In still other embodiments, second nanomagnet may be electrically coupled to a floating voltage. Alternatively, the second nanomagnet may be grounded. The first and second nanomagnets may each have an energy barrier of at least one-quarter electron-volt and may each comprise less than 106 Bohr magnetons.
According to another aspect, an all-spin logic circuit may comprise a first nanomagnet having an input side and an output side, a second nanomagnet having an input side and an output side, a third nanomagnet having an input side and an output side, a first spin-coherent channel configured to conduct a spin current generated from the input side of the first nanomagnet to the output side of the second nanomagnet, and a second spin-coherent channel configured to conduct a spin current generated from the input side of the second nanomagnet to the output side of the third nanomagnet.
In some embodiments, the first, second, and third nanomagnets may have identical switching characteristics. The all-spin logic circuit may further comprise a third spin-coherent channel configured to conduct a spin current generated from the input side of the third nanomagnet to the output side of the first nanomagnet. The output sides of the first, second, and third nanomagnets each have a greater spin-torque conductance than the input sides of the first, second, and third nanomagnets.

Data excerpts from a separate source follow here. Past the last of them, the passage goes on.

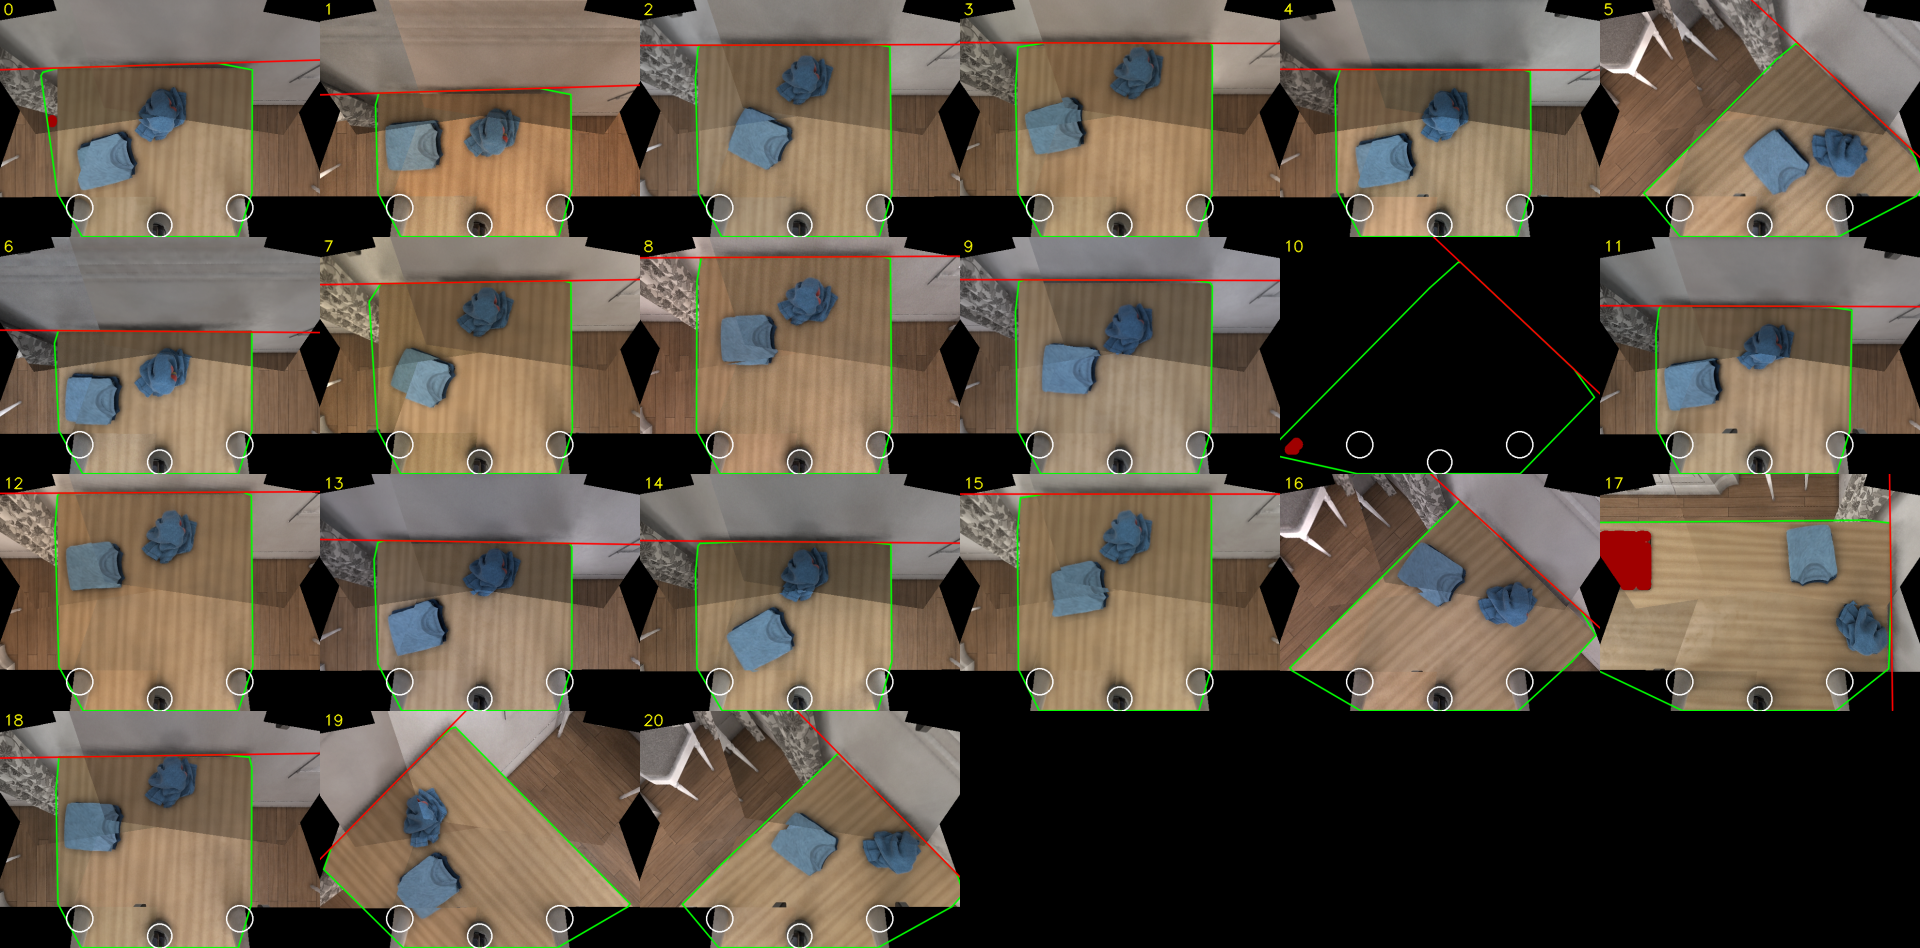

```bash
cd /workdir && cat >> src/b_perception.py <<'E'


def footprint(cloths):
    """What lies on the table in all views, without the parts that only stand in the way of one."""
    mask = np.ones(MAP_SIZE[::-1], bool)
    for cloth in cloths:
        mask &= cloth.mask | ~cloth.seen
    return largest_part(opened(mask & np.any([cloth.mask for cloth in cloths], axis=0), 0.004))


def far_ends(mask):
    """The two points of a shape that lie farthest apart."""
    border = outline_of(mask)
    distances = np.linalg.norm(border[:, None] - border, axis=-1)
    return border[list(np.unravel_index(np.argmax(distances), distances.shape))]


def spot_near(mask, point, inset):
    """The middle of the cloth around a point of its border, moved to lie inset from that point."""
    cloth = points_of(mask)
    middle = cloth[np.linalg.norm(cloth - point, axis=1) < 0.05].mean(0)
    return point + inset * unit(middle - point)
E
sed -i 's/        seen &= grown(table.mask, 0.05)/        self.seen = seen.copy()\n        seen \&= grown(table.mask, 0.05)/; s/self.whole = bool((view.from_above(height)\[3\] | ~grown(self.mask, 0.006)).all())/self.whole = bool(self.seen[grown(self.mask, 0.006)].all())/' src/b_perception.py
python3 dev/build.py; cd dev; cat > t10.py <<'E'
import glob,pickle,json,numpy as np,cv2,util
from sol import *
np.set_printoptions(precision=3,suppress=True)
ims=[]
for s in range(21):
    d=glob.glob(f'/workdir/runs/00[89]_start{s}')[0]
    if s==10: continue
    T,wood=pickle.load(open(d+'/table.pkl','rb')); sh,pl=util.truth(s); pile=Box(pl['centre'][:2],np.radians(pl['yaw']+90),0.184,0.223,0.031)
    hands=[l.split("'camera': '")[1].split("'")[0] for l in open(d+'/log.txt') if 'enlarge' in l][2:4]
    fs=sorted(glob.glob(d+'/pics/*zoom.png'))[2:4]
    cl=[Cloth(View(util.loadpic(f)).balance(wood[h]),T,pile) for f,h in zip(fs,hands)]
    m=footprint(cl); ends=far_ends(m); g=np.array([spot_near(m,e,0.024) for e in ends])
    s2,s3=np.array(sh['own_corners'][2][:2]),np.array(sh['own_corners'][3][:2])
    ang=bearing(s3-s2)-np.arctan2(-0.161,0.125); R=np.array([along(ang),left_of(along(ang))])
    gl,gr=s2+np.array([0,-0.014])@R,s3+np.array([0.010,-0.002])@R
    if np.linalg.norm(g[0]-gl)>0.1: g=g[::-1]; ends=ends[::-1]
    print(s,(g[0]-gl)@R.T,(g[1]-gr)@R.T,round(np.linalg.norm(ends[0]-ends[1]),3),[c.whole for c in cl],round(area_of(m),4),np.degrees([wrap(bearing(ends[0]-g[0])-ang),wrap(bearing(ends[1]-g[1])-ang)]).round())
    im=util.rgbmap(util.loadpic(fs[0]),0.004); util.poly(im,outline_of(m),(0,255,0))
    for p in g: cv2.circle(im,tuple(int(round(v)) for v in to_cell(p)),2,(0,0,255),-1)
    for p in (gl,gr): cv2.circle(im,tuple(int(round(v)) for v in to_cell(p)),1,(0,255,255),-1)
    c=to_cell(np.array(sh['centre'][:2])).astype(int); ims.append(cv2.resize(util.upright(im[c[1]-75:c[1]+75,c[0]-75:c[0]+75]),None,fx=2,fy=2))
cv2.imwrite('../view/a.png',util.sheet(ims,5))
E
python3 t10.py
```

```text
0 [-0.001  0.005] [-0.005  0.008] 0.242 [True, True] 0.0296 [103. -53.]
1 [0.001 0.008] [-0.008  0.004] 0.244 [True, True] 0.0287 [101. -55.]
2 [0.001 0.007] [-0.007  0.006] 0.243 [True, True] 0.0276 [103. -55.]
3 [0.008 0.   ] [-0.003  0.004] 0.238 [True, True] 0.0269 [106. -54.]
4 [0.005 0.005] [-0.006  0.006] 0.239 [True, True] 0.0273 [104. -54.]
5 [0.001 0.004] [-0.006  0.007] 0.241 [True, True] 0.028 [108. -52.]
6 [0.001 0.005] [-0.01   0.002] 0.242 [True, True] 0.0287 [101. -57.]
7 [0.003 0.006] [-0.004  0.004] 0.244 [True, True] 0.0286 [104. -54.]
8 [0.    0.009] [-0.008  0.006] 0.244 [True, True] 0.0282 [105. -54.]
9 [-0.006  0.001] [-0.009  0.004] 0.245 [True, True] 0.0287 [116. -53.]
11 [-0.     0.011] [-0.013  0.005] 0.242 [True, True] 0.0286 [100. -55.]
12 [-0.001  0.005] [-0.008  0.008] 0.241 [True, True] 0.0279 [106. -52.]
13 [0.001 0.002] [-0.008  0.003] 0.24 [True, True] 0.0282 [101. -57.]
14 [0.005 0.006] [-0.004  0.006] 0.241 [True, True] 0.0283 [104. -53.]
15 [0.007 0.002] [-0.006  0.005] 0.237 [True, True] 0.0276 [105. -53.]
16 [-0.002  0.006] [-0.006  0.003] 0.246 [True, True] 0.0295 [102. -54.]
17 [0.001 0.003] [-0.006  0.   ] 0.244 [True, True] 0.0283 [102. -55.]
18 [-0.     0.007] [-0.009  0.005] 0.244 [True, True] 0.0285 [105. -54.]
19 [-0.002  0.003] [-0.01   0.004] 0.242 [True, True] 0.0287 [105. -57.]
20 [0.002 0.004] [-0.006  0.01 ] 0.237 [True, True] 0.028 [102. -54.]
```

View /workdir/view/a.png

In other embodiments, the first spin-coherent channel may comprise a ground terminal positioned closer to the input side of the first nanomagnet than to the output side of the second nanomagnet, and the second spin-coherent channel may comprise a ground terminal positioned closer to the input side of the second nanomagnet than to the output side of the third nanomagnet. The first and second spin-coherent channels may be separated by an isolation layer. The first, second, and third nanomagnets may each be electrically coupled to one unclocked supply voltage.
According to yet another aspect, a method may comprise applying a voltage to a first nanomagnet to generate a first spin current in response to a magnetization direction of the first nanomagnet and routing the first spin current along a first spin-coherent channel to a second nanomagnet to determine a magnetization direction of the second nanomagnet.
In some embodiments, the magnetization direction of the second nanomagnet does not determine the magnetization direction of the first nanomagnet. The method may further comprise applying a voltage to a third nanomagnet to generate a second spin current in response to a magnetization direction of the third nanomagnet and routing the second spin current along the first spin-coherent channel to the second nanomagnet to determine the magnetization direction of the second nanomagnet in response to a superposition of the first and second spin currents.
In other embodiments, the method may further comprise applying a voltage to the second nanomagnet to generate a second spin current in response to the magnetization direction of the second nanomagnet and routing the second spin current along a second spin-coherent channel to a third nanomagnet to determine a magnetization direction of the third nanomagnet. The method may also comprise applying a voltage to the third nanomagnet to generate a third spin current in response to the magnetization direction of the third nanomagnet and routing the third spin current along a third spin-coherent channel to the first nanomagnet to determine the magnetization direction of the first nanomagnet. Applying a voltage to the first nanomagnet and applying a voltage to the second nanomagnet may comprise applying one un-clocked supply voltage to both the first and second nanomagnets.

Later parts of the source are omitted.